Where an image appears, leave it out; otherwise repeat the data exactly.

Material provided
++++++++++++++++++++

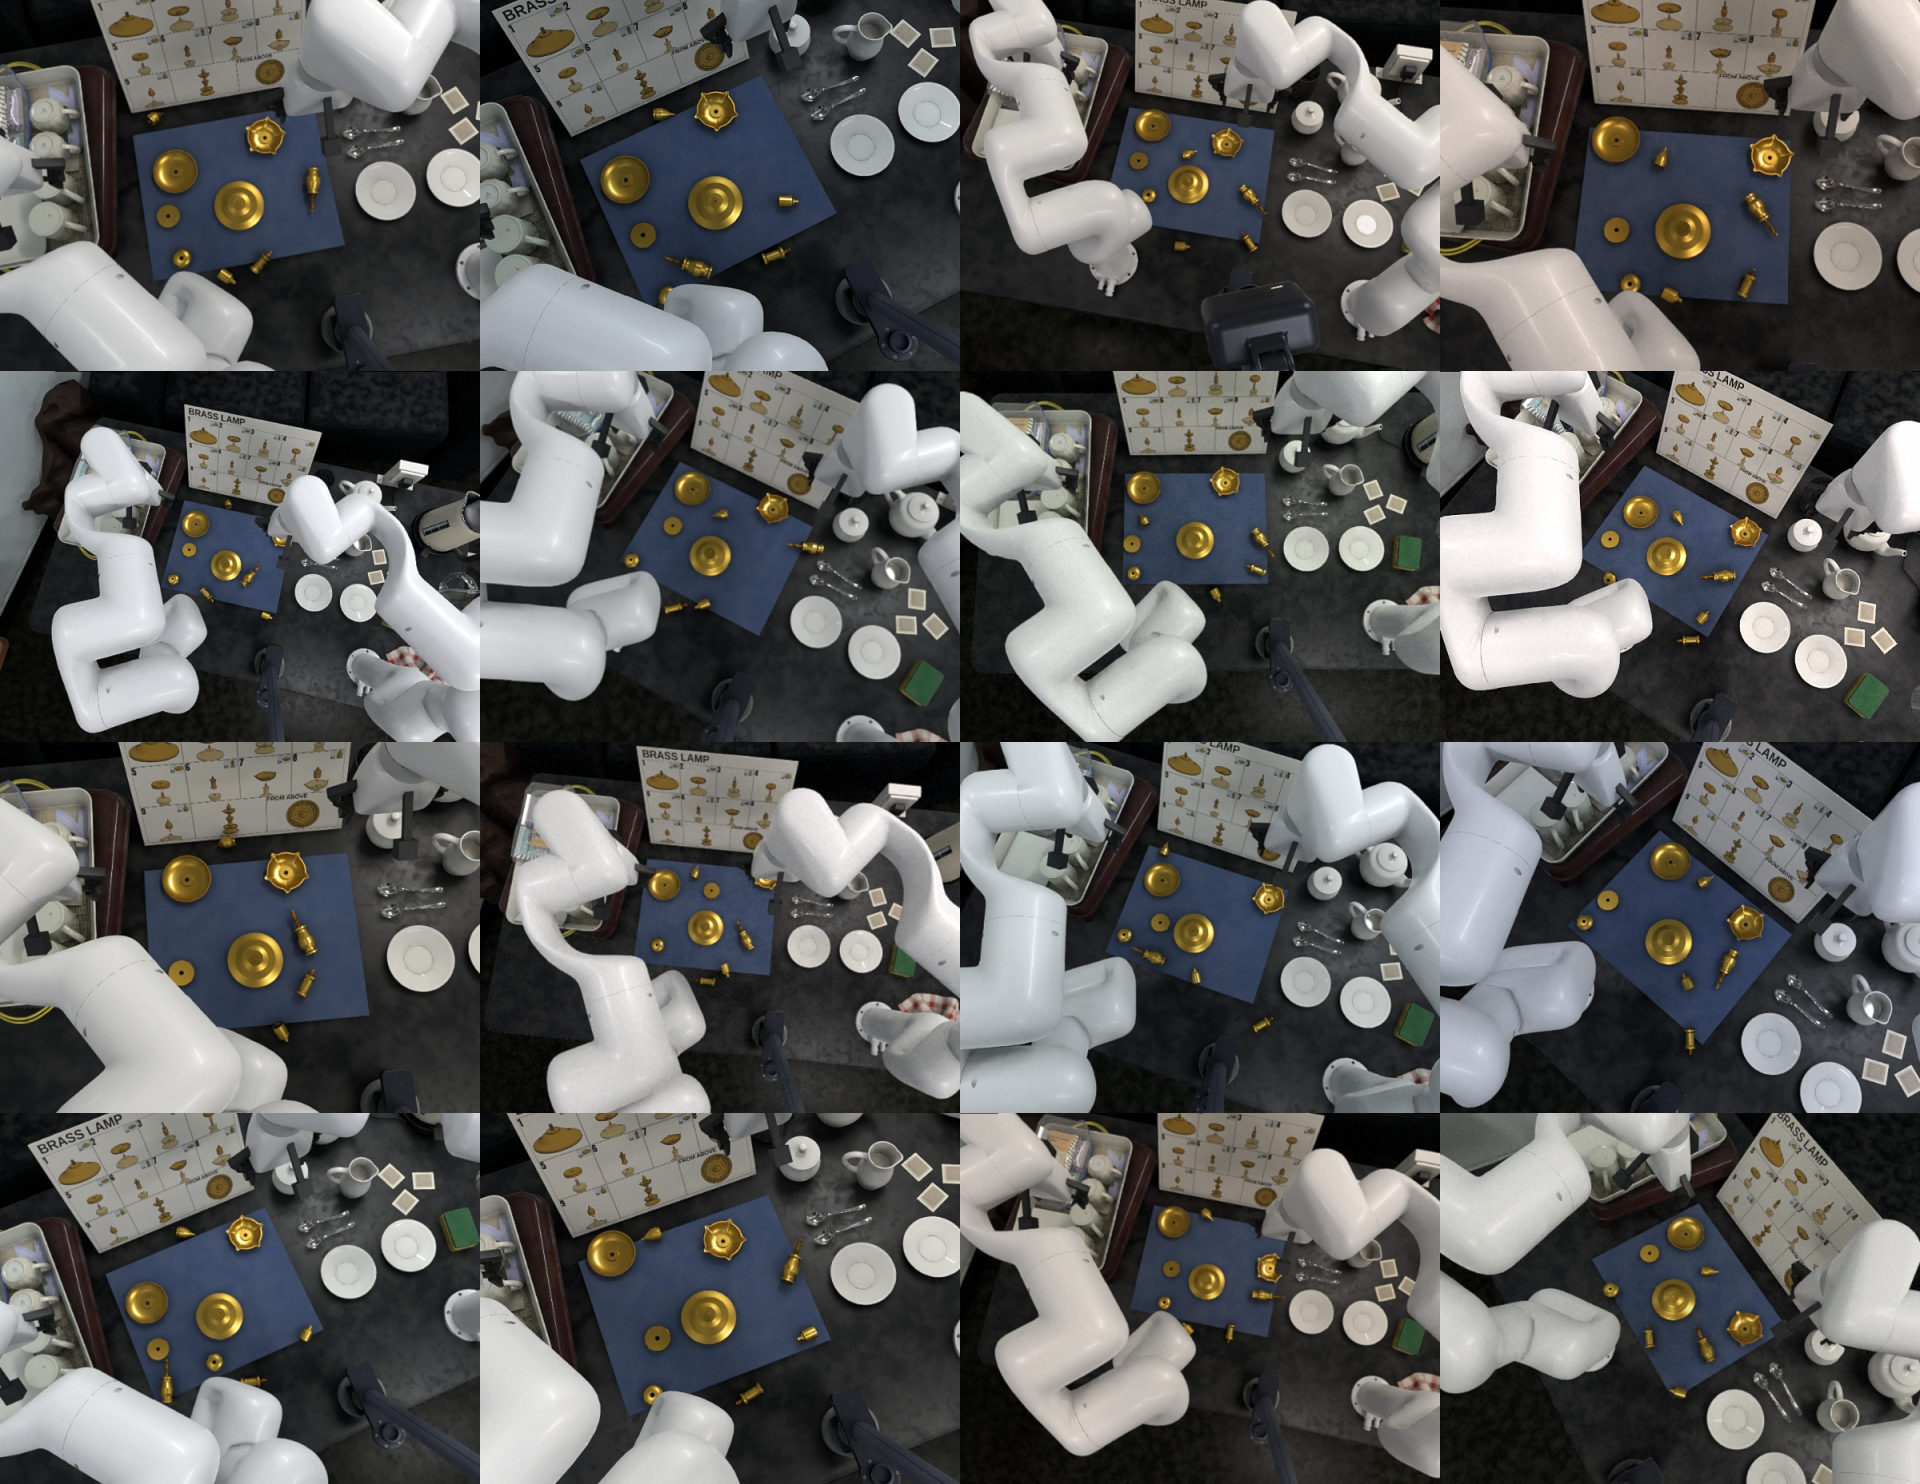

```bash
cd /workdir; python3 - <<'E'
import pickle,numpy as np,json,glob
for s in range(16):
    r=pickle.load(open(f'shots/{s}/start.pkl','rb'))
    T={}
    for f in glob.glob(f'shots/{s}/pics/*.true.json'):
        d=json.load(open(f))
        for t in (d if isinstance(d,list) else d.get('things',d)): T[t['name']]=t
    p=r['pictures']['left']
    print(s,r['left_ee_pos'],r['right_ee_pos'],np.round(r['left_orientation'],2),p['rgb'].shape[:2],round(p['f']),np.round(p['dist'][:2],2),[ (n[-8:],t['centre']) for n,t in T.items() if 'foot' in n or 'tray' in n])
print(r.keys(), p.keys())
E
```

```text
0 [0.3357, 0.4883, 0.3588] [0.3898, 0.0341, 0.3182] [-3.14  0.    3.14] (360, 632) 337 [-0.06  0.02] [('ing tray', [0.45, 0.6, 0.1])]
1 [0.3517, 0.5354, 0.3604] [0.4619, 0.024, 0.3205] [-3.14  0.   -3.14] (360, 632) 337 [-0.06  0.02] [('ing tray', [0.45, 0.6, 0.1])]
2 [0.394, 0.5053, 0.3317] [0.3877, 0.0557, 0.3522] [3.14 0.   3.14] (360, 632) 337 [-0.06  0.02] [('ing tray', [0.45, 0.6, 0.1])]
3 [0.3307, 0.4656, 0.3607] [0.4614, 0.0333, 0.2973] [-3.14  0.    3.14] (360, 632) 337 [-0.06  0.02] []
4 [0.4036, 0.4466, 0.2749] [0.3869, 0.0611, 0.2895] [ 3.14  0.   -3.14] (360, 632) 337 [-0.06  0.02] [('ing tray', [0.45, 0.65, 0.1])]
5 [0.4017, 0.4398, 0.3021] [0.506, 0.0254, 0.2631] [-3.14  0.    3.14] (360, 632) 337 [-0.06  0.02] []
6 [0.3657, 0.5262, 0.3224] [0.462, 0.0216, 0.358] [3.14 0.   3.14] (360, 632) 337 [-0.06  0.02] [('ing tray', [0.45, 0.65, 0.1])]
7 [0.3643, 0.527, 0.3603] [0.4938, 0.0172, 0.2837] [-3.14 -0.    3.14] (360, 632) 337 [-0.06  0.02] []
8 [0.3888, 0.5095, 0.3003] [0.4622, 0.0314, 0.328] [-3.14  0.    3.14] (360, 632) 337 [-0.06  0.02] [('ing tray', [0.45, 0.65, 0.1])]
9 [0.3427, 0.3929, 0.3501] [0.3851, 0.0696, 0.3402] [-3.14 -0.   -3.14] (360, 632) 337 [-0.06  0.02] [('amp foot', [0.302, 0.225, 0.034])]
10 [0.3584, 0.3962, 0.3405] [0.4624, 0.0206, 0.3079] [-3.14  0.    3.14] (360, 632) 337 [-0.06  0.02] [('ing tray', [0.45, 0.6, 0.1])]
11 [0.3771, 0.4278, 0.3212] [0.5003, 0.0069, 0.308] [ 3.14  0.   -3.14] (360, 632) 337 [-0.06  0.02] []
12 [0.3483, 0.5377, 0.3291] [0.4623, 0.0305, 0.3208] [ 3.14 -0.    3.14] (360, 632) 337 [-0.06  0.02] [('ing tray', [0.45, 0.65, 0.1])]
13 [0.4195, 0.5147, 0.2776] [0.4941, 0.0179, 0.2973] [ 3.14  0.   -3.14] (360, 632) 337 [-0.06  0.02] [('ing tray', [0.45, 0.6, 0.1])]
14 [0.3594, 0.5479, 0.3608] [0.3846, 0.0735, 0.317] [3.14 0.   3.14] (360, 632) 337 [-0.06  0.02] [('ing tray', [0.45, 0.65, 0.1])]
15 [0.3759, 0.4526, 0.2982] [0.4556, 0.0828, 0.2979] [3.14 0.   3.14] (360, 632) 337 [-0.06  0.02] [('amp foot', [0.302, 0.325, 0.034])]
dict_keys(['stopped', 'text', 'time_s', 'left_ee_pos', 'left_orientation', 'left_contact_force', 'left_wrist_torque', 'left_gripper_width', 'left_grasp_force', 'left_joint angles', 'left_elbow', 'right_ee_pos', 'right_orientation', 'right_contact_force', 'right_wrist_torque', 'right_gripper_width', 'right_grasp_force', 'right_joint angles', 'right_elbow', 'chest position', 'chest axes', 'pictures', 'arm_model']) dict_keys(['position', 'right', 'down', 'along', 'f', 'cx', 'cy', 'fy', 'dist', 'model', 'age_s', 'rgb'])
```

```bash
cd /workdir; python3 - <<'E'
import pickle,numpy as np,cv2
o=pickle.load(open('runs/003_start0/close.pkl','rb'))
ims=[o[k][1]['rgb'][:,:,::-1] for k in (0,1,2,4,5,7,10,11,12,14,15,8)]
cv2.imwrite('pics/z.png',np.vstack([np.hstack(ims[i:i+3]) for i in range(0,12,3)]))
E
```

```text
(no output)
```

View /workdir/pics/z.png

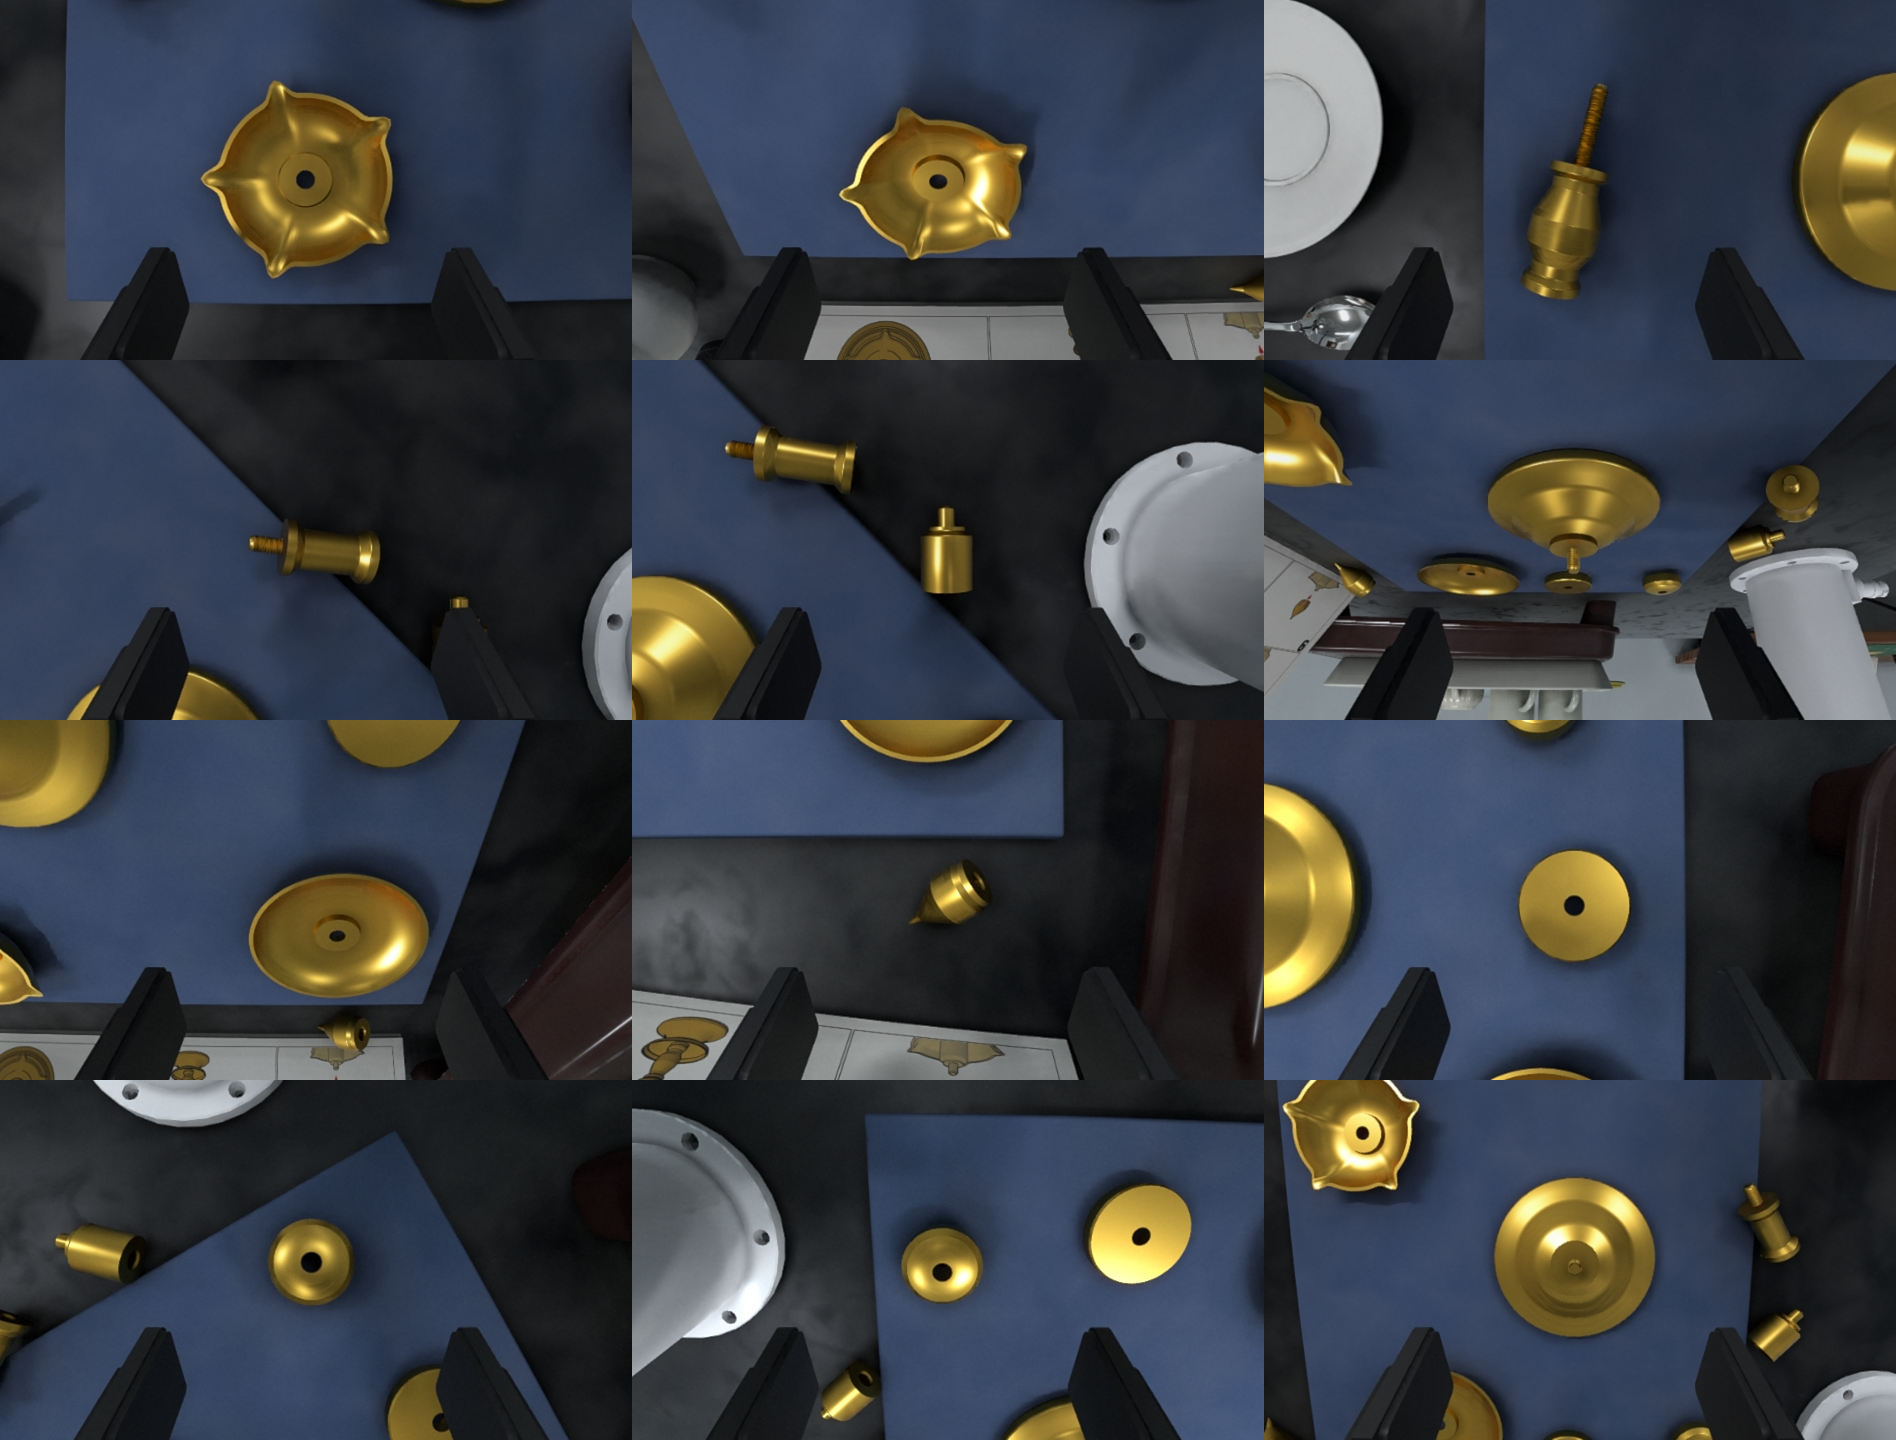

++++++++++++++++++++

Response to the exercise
```bash
cd /workdir; python3 - <<'E'
import pickle,numpy as np,json,glob
for s in range(16):
    r=pickle.load(open(f'shots/{s}/start.pkl','rb'))
    T={}
    for f in glob.glob(f'shots/{s}/pics/*.true.json'):
        d=json.load(open(f))
        for t in (d if isinstance(d,list) else d.get('things',d)): T[t['name']]=t
    p=r['pictures']['left']
    print(s,r['left_ee_pos'],r['right_ee_pos'],np.round(r['left_orientation'],2),p['rgb'].shape[:2],round(p['f']),np.round(p['dist'][:2],2),[ (n[-8:],t['centre']) for n,t in T.items() if 'foot' in n or 'tray' in n])
print(r.keys(), p.keys())
E
```

```text
0 [0.3357, 0.4883, 0.3588] [0.3898, 0.0341, 0.3182] [-3.14  0.    3.14] (360, 632) 337 [-0.06  0.02] [('ing tray', [0.45, 0.6, 0.1])]
1 [0.3517, 0.5354, 0.3604] [0.4619, 0.024, 0.3205] [-3.14  0.   -3.14] (360, 632) 337 [-0.06  0.02] [('ing tray', [0.45, 0.6, 0.1])]
2 [0.394, 0.5053, 0.3317] [0.3877, 0.0557, 0.3522] [3.14 0.   3.14] (360, 632) 337 [-0.06  0.02] [('ing tray', [0.45, 0.6, 0.1])]
3 [0.3307, 0.4656, 0.3607] [0.4614, 0.0333, 0.2973] [-3.14  0.    3.14] (360, 632) 337 [-0.06  0.02] []
4 [0.4036, 0.4466, 0.2749] [0.3869, 0.0611, 0.2895] [ 3.14  0.   -3.14] (360, 632) 337 [-0.06  0.02] [('ing tray', [0.45, 0.65, 0.1])]
5 [0.4017, 0.4398, 0.3021] [0.506, 0.0254, 0.2631] [-3.14  0.    3.14] (360, 632) 337 [-0.06  0.02] []
6 [0.3657, 0.5262, 0.3224] [0.462, 0.0216, 0.358] [3.14 0.   3.14] (360, 632) 337 [-0.06  0.02] [('ing tray', [0.45, 0.65, 0.1])]
7 [0.3643, 0.527, 0.3603] [0.4938, 0.0172, 0.2837] [-3.14 -0.    3.14] (360, 632) 337 [-0.06  0.02] []
8 [0.3888, 0.5095, 0.3003] [0.4622, 0.0314, 0.328] [-3.14  0.    3.14] (360, 632) 337 [-0.06  0.02] [('ing tray', [0.45, 0.65, 0.1])]
9 [0.3427, 0.3929, 0.3501] [0.3851, 0.0696, 0.3402] [-3.14 -0.   -3.14] (360, 632) 337 [-0.06  0.02] [('amp foot', [0.302, 0.225, 0.034])]
10 [0.3584, 0.3962, 0.3405] [0.4624, 0.0206, 0.3079] [-3.14  0.    3.14] (360, 632) 337 [-0.06  0.02] [('ing tray', [0.45, 0.6, 0.1])]
11 [0.3771, 0.4278, 0.3212] [0.5003, 0.0069, 0.308] [ 3.14  0.   -3.14] (360, 632) 337 [-0.06  0.02] []
12 [0.3483, 0.5377, 0.3291] [0.4623, 0.0305, 0.3208] [ 3.14 -0.    3.14] (360, 632) 337 [-0.06  0.02] [('ing tray', [0.45, 0.65, 0.1])]
13 [0.4195, 0.5147, 0.2776] [0.4941, 0.0179, 0.2973] [ 3.14  0.   -3.14] (360, 632) 337 [-0.06  0.02] [('ing tray', [0.45, 0.6, 0.1])]
14 [0.3594, 0.5479, 0.3608] [0.3846, 0.0735, 0.317] [3.14 0.   3.14] (360, 632) 337 [-0.06  0.02] [('ing tray', [0.45, 0.65, 0.1])]
15 [0.3759, 0.4526, 0.2982] [0.4556, 0.0828, 0.2979] [3.14 0.   3.14] (360, 632) 337 [-0.06  0.02] [('amp foot', [0.302, 0.325, 0.034])]
dict_keys(['stopped', 'text', 'time_s', 'left_ee_pos', 'left_orientation', 'left_contact_force', 'left_wrist_torque', 'left_gripper_width', 'left_grasp_force', 'left_joint angles', 'left_elbow', 'right_ee_pos', 'right_orientation', 'right_contact_force', 'right_wrist_torque', 'right_gripper_width', 'right_grasp_force', 'right_joint angles', 'right_elbow', 'chest position', 'chest axes', 'pictures', 'arm_model']) dict_keys(['position', 'right', 'down', 'along', 'f', 'cx', 'cy', 'fy', 'dist', 'model', 'age_s', 'rgb'])
```

```bash
cd /workdir; python3 - <<'E'
import pickle,numpy as np,cv2
o=pickle.load(open('runs/003_start0/close.pkl','rb'))
ims=[o[k][1]['rgb'][:,:,::-1] for k in (0,1,2,4,5,7,10,11,12,14,15,8)]
cv2.imwrite('pics/z.png',np.vstack([np.hstack(ims[i:i+3]) for i in range(0,12,3)]))
E
```

```text
(no output)
```

View /workdir/pics/z.png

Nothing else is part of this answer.